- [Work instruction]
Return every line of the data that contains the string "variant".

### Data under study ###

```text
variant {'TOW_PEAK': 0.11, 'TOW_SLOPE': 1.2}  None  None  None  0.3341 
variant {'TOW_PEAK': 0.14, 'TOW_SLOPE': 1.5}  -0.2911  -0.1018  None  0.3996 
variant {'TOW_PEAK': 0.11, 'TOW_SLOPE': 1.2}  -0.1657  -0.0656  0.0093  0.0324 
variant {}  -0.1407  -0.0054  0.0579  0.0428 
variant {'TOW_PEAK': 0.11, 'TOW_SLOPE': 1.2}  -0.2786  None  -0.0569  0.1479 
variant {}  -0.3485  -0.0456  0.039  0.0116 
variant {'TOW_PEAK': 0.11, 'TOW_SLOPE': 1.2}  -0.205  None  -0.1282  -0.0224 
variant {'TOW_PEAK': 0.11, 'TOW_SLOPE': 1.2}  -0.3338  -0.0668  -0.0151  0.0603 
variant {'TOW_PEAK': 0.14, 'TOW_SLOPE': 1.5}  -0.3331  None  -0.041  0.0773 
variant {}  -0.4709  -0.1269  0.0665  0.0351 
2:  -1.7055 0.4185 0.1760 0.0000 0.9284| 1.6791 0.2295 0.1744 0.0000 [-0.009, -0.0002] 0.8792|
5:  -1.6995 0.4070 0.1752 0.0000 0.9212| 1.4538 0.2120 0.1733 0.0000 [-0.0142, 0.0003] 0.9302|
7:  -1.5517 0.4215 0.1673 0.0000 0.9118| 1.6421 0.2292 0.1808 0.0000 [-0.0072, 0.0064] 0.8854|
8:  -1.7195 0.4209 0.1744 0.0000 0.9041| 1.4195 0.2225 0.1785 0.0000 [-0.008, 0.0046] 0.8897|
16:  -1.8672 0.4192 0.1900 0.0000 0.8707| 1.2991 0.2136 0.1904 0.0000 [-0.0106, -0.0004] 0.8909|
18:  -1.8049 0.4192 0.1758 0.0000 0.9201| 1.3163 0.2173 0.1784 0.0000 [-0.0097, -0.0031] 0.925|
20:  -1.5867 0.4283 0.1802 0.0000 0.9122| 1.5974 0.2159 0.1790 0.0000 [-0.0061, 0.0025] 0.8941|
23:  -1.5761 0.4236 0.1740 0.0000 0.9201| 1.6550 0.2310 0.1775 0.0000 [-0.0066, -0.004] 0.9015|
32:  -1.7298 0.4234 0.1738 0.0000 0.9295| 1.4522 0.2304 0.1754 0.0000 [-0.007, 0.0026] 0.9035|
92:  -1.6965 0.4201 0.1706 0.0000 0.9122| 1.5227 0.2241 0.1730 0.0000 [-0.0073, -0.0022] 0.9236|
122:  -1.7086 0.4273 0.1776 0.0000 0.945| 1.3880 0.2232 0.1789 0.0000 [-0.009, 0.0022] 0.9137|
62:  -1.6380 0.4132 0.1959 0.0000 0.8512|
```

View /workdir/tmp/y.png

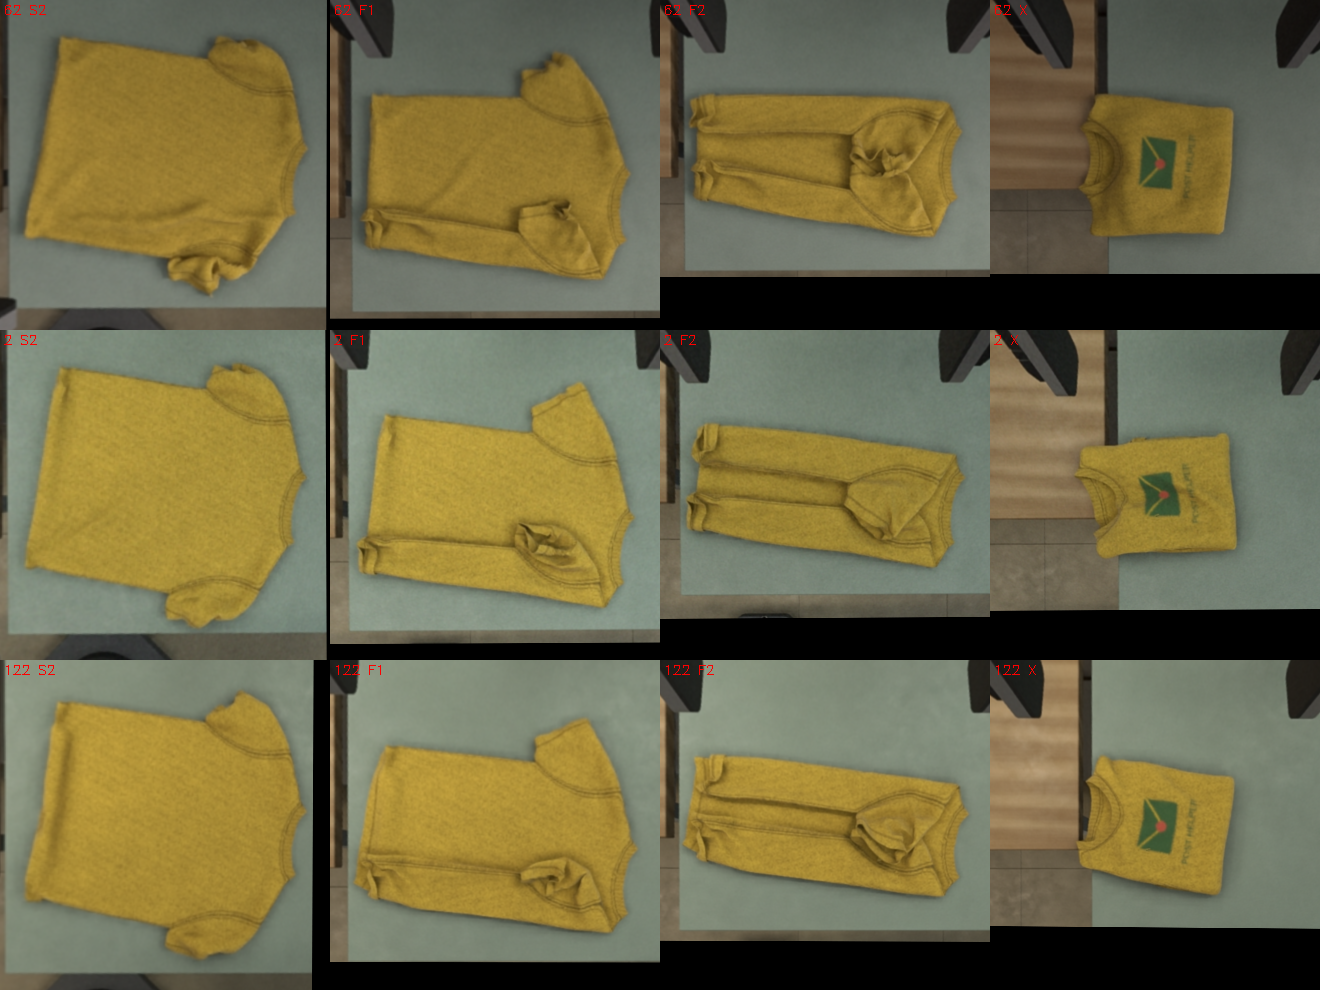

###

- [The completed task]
variant {'TOW_PEAK': 0.11, 'TOW_SLOPE': 1.2}  None  None  None  0.3341 
variant {'TOW_PEAK': 0.14, 'TOW_SLOPE': 1.5}  -0.2911  -0.1018  None  0.3996 
variant {'TOW_PEAK': 0.11, 'TOW_SLOPE': 1.2}  -0.1657  -0.0656  0.0093  0.0324 
variant {}  -0.1407  -0.0054  0.0579  0.0428 
variant {'TOW_PEAK': 0.11, 'TOW_SLOPE': 1.2}  -0.2786  None  -0.0569  0.1479 
variant {}  -0.3485  -0.0456  0.039  0.0116 
variant {'TOW_PEAK': 0.11, 'TOW_SLOPE': 1.2}  -0.205  None  -0.1282  -0.0224 
variant {'TOW_PEAK': 0.11, 'TOW_SLOPE': 1.2}  -0.3338  -0.0668  -0.0151  0.0603 
variant {'TOW_PEAK': 0.14, 'TOW_SLOPE': 1.5}  -0.3331  None  -0.041  0.0773 
variant {}  -0.4709  -0.1269  0.0665  0.0351 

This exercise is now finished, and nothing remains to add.